The next morning was Sunday, and the pastor and congregation set out for church. The road, buried in sand, was almost impassable. When they reached the church they found an enormous sand heap completely covering the door. Then the pastor prayed briefly and said that as God had now closed the door to this His house, they must go forth and raise Him a new one elsewhere. So they sang a psalm and returned home.

In vain Jörgen was sought throughout the town of Skagen and the sand dunes; it was supposed that the rolling waves of sand had buried him beneath them.
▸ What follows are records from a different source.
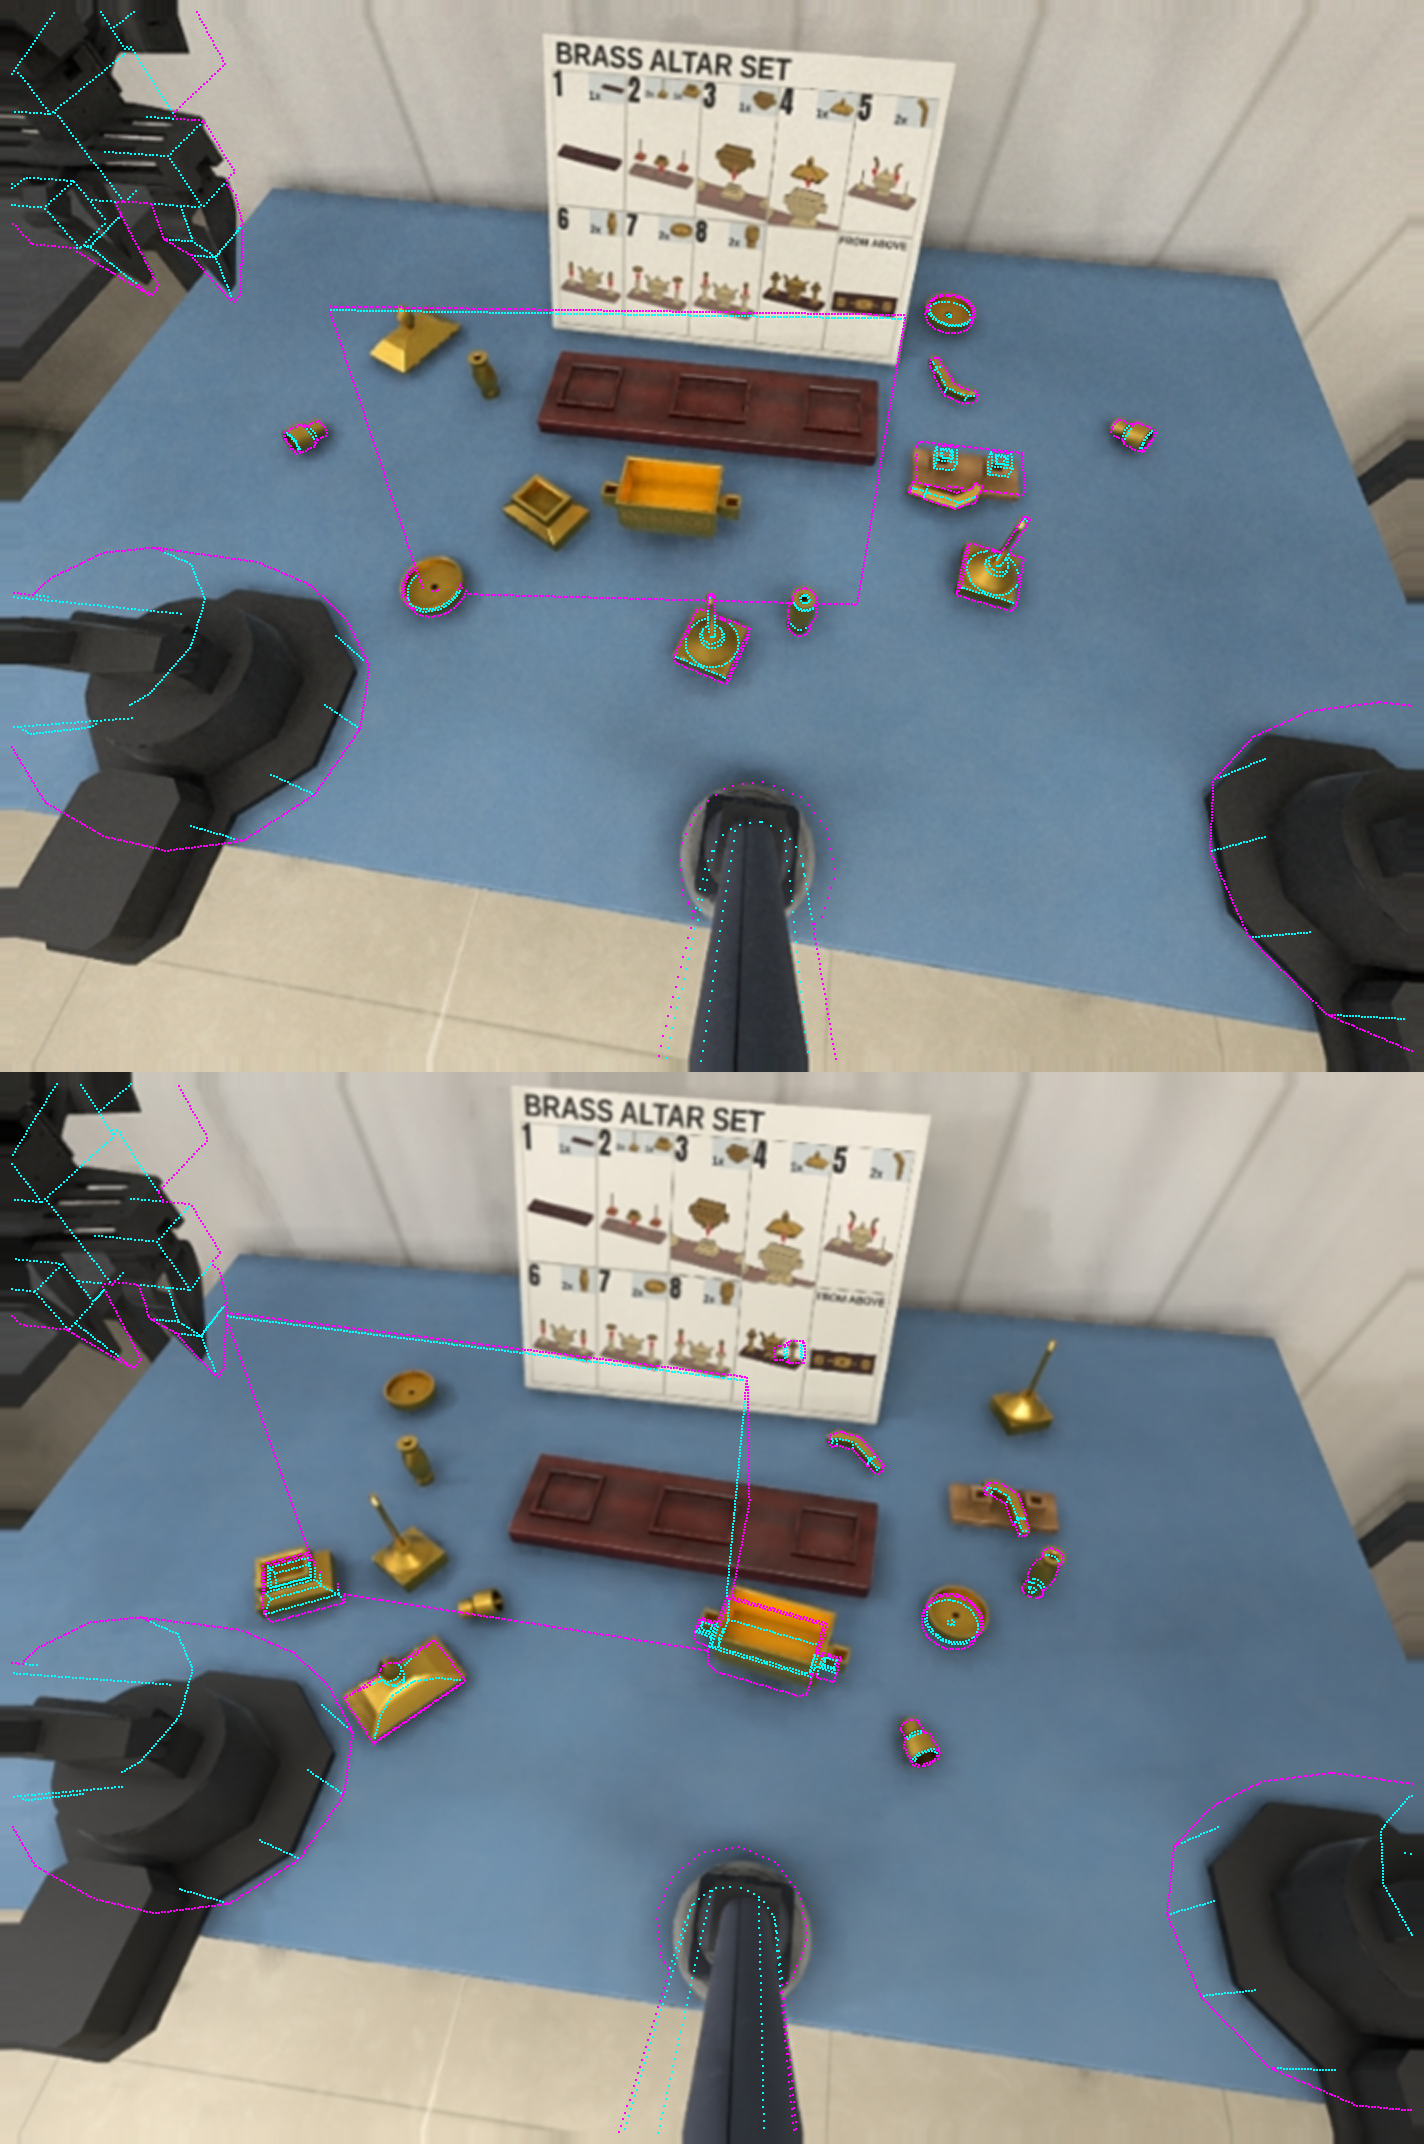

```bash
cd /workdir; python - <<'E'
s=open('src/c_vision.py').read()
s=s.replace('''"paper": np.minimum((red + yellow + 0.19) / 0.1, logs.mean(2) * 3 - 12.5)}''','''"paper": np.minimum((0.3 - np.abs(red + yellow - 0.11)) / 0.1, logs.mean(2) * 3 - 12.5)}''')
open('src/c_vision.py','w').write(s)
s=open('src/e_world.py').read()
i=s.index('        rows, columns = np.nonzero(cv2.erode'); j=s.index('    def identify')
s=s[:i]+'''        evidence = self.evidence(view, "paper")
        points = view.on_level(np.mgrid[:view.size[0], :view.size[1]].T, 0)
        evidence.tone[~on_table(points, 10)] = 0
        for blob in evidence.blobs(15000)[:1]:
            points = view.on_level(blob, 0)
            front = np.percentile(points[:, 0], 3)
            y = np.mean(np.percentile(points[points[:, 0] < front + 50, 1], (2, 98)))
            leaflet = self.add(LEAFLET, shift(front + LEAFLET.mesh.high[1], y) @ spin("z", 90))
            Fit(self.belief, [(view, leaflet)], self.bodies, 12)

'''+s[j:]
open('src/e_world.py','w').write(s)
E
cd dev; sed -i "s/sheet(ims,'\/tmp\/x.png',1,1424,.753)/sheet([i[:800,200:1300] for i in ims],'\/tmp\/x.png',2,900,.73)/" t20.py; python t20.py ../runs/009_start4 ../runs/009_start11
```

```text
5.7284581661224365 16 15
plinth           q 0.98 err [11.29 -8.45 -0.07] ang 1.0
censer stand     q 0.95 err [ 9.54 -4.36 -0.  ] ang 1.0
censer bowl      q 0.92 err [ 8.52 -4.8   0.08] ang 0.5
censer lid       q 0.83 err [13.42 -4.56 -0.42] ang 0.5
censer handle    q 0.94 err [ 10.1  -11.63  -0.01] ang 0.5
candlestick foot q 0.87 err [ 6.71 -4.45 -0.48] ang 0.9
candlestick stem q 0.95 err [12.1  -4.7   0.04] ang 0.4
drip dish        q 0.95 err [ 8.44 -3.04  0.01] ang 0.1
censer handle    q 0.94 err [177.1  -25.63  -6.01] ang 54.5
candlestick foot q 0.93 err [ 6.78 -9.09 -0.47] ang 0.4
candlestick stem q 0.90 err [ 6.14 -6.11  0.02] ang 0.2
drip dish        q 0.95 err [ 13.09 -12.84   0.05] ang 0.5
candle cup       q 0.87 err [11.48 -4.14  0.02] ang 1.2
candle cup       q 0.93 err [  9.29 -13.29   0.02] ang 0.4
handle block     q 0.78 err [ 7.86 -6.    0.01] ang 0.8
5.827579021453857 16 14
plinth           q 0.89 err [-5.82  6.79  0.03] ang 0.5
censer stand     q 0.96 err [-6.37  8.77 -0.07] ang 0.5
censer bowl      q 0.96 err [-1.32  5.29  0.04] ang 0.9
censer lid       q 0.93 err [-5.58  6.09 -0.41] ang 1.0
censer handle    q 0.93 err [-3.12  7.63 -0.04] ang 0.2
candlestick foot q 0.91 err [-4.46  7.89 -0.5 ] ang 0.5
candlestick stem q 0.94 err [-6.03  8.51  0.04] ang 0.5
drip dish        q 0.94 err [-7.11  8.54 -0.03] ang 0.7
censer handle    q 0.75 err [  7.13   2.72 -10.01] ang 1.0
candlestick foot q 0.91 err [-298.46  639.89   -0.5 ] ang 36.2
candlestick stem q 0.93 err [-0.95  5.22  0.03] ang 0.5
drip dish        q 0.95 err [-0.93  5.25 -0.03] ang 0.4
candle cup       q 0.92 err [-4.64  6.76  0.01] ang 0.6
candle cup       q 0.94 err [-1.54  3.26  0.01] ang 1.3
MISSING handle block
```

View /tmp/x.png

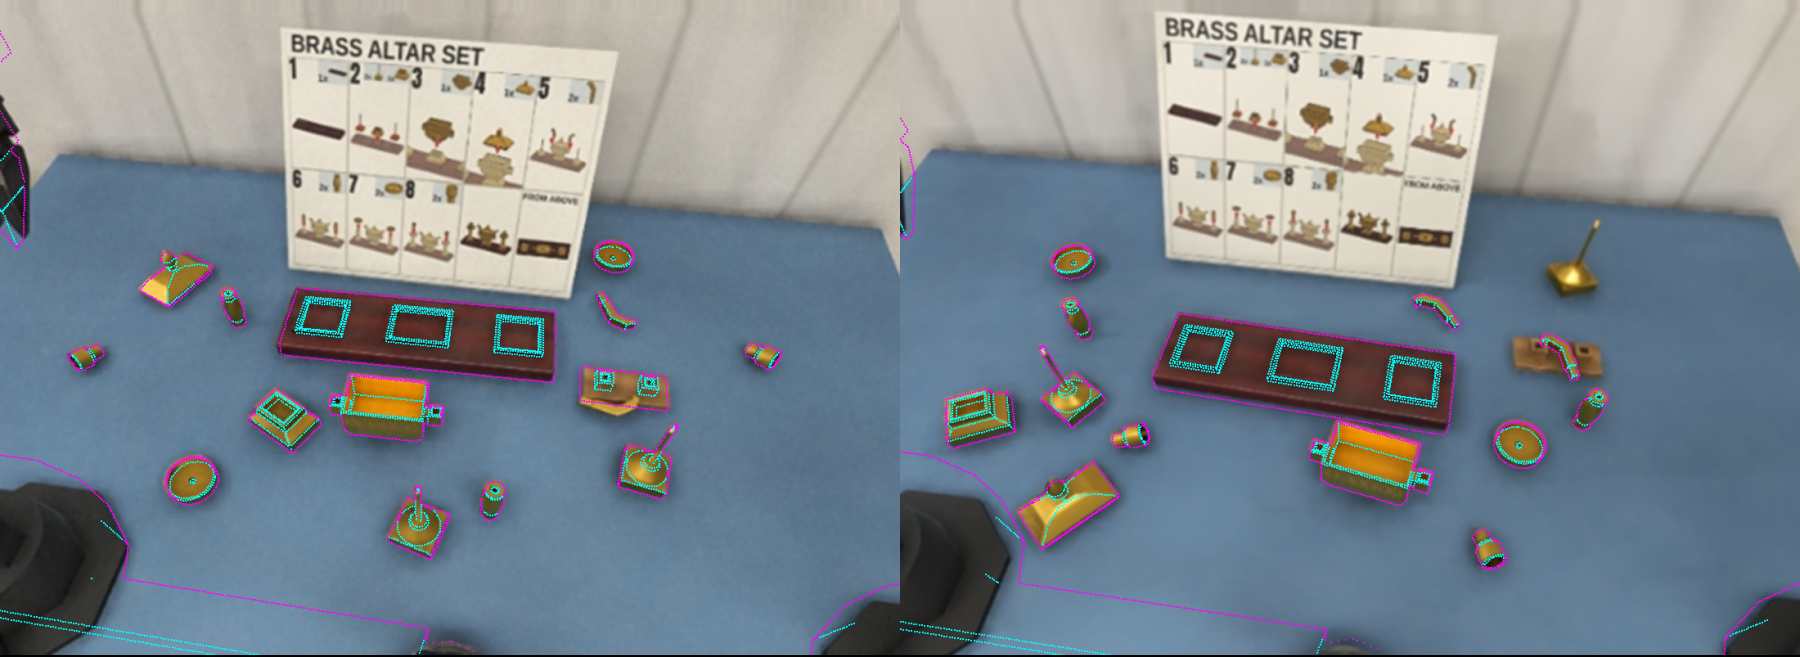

But his body was entombed in a vast sarcophagus, in the very church itself. During the storm our Lord cast earth over his coffin; the great heaps of sand lay above and around it, and they cover it to this day. The drifting sand lies piled above those mighty arches; thorns and wild roses now twine over the church, where the visitor struggles on toward its tower still showing above the sand. His tombstone may be seen for miles; no king ever had a more magnificent one. And no one will ever disturb the repose of the dead, for none until now has ever known his resting place; for this story was sung to me by the storm among the sand dunes.

Comment on this quote:

Jörgen's transformation and redemption in the church takes place inside his head. It is unclear whether what happens is real (in any sense) or not. It is a sort of dream, in which Jörgen's soul sees a divine light and experiences happiness in illusive dream pictures, while he – as a matter of fact – dies. The scene is closely related to the death of The Little Match Girl and The Old Oak Tree's Last Dream.

The oak tree dream is, according to Johan de Mylius, at the core of the entire oeuvre, which Mylius conceives as centered about transformation in death and rebirth, and the striving against this kind of transformation. Cf. Mylius: Forvandlingens pris. H.C. Andersen og hans eventyr (The price of transformation. HCA and his fairytales), 2004.